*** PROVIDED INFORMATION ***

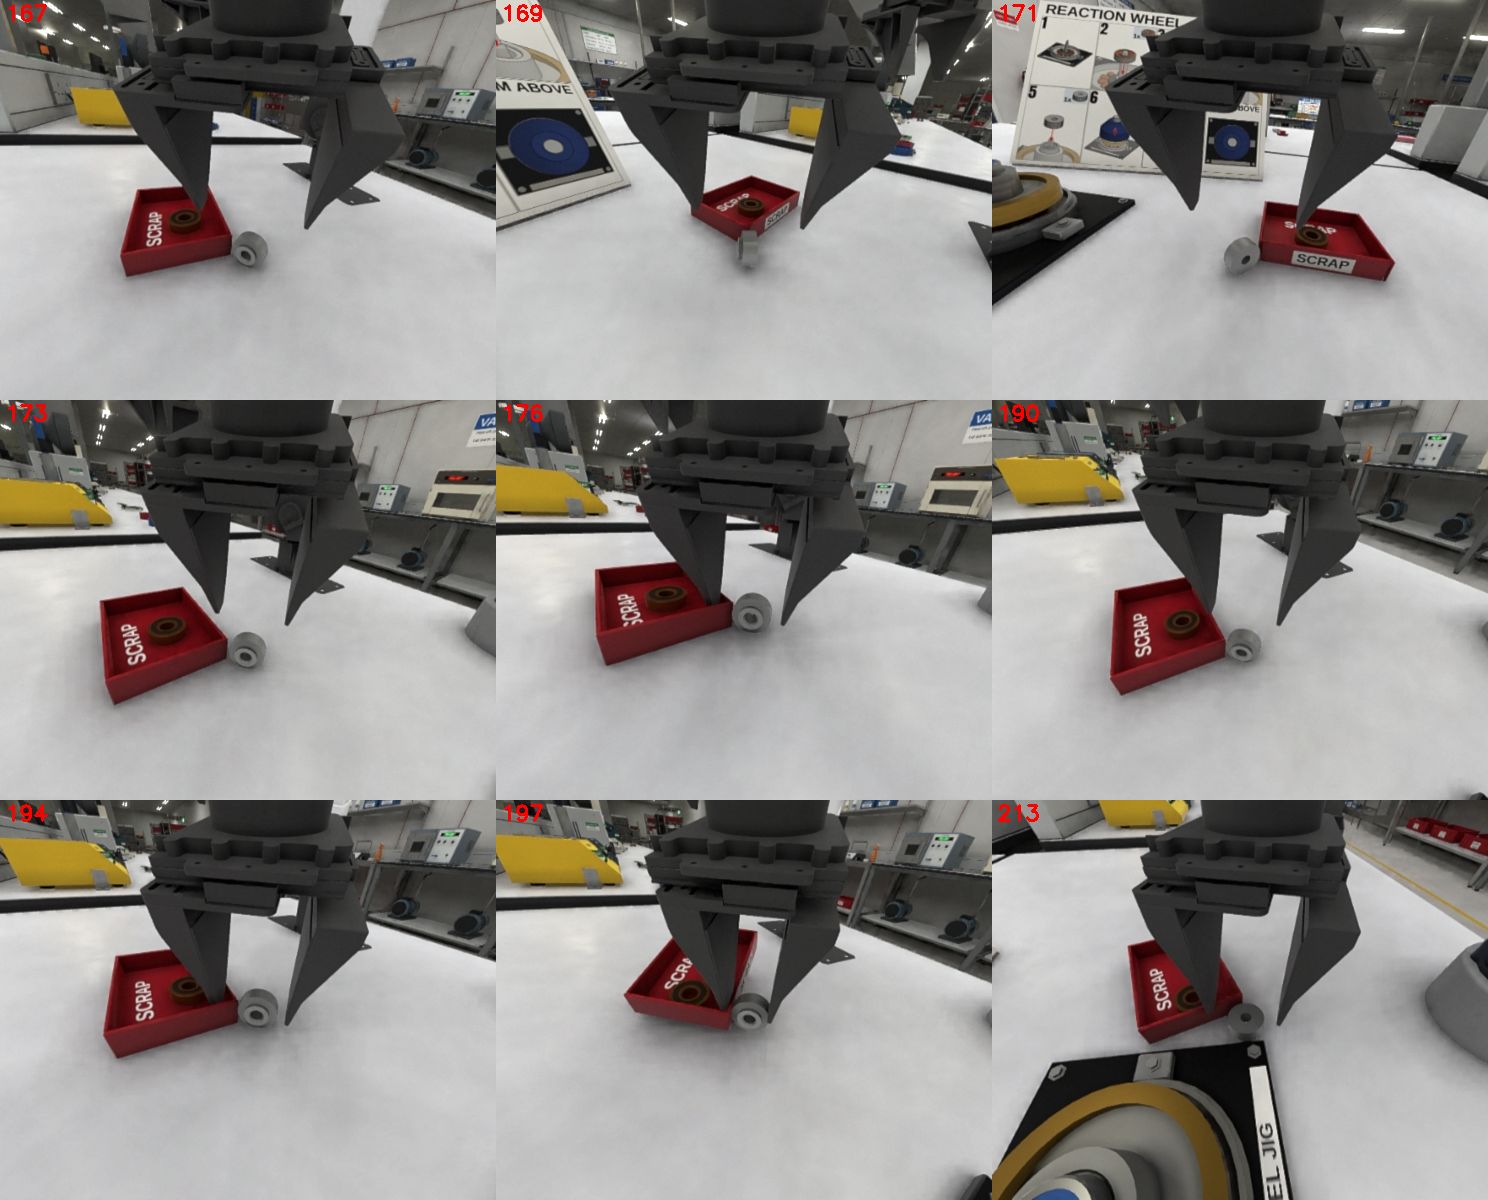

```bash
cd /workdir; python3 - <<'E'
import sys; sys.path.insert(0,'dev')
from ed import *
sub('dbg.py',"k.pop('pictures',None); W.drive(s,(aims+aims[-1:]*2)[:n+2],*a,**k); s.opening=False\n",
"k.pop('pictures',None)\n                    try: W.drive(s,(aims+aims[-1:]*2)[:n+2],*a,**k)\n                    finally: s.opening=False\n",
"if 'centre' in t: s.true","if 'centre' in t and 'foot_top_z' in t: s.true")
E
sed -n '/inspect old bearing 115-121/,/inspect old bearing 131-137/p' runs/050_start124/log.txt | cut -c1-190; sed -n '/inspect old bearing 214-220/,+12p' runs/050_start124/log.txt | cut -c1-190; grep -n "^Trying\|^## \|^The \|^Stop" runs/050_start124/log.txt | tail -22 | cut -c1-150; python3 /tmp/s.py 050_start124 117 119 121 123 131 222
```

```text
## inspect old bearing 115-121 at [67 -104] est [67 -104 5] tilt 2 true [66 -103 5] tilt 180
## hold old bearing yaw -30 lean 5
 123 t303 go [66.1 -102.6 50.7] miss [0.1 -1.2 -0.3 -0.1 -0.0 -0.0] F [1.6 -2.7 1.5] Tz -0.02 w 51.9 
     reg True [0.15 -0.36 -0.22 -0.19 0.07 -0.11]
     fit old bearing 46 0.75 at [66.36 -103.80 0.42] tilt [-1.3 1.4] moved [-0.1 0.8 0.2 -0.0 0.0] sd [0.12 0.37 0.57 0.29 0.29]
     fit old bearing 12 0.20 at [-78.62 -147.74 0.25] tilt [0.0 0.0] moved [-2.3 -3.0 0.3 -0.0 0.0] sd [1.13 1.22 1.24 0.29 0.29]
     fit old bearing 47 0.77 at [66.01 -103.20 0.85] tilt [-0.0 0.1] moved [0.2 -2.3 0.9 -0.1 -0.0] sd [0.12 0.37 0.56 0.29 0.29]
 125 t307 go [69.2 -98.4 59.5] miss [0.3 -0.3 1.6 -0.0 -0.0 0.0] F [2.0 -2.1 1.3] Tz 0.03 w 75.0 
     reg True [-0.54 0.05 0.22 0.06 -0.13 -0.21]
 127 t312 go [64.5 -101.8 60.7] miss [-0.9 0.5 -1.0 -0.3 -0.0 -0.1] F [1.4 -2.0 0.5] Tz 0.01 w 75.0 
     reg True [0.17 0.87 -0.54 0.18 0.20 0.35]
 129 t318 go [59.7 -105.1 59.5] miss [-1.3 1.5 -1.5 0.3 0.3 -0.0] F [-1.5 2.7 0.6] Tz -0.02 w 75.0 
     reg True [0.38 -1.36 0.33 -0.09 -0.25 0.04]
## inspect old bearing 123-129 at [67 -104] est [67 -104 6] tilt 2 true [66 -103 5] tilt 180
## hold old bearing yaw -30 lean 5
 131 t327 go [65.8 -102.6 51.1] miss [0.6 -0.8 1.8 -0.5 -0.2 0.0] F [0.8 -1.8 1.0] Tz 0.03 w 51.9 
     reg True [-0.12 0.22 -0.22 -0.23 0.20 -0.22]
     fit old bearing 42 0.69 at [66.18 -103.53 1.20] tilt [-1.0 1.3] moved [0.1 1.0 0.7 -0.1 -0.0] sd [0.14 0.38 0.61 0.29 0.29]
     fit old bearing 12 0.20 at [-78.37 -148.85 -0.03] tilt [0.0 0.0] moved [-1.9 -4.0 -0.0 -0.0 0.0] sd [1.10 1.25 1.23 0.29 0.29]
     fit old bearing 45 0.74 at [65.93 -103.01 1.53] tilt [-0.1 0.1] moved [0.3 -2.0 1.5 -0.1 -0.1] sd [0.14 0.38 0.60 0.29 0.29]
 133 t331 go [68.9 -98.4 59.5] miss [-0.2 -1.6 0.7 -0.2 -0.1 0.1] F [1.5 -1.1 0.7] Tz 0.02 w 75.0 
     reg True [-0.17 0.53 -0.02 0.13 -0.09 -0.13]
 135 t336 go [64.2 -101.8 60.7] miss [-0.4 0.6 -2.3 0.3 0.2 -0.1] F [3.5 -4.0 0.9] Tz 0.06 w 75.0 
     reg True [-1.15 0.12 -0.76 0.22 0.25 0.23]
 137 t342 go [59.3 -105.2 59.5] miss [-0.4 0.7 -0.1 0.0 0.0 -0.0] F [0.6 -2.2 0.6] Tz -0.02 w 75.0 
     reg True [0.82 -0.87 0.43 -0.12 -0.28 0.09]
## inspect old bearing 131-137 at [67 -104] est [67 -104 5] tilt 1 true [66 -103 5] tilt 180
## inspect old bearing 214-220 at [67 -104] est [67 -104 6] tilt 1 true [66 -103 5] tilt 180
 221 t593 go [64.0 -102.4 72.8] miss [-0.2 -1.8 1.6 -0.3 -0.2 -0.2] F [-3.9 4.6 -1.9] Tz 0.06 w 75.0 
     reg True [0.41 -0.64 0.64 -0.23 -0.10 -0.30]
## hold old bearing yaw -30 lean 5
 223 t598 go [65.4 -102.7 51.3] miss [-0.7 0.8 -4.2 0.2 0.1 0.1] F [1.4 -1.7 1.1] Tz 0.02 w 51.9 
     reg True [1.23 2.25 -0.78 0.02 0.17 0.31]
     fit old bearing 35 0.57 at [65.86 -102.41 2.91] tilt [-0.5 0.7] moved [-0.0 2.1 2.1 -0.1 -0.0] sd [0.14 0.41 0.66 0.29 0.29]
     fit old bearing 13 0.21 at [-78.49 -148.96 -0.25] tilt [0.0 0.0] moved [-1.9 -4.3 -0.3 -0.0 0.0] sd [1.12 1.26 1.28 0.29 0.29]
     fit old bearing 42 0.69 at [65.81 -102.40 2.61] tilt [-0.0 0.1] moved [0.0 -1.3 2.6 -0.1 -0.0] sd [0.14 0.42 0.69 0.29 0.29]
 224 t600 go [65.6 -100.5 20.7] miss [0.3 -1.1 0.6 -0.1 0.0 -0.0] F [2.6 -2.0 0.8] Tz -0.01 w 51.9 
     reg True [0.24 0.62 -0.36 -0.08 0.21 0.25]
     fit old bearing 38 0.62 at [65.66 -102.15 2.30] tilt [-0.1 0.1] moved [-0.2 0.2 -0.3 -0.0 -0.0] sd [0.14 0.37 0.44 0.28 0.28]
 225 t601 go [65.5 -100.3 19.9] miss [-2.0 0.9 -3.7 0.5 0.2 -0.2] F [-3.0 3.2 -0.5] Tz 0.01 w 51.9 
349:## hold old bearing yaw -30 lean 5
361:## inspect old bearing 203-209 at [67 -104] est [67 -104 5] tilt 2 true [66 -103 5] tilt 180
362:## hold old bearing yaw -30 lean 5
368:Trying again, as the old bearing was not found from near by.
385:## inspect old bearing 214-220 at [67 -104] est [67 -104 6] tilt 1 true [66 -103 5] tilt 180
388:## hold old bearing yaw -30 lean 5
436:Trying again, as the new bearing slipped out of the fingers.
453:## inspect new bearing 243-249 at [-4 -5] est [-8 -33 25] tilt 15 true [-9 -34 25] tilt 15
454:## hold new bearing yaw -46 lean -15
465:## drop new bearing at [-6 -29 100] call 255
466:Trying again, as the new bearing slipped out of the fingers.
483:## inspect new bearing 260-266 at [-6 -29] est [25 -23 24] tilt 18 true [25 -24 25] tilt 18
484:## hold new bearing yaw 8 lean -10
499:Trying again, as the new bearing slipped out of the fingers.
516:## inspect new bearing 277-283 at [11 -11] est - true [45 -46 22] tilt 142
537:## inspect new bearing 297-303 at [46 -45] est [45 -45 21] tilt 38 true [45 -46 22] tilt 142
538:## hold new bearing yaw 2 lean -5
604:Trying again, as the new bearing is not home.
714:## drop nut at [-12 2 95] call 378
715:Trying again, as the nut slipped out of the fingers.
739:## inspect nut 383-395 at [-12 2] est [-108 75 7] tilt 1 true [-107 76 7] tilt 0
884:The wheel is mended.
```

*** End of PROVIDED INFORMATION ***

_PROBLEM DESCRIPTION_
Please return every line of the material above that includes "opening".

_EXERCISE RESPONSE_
sub('dbg.py',"k.pop('pictures',None); W.drive(s,(aims+aims[-1:]*2)[:n+2],*a,**k); s.opening=False\n",
"k.pop('pictures',None)\n                    try: W.drive(s,(aims+aims[-1:]*2)[:n+2],*a,**k)\n                    finally: s.opening=False\n",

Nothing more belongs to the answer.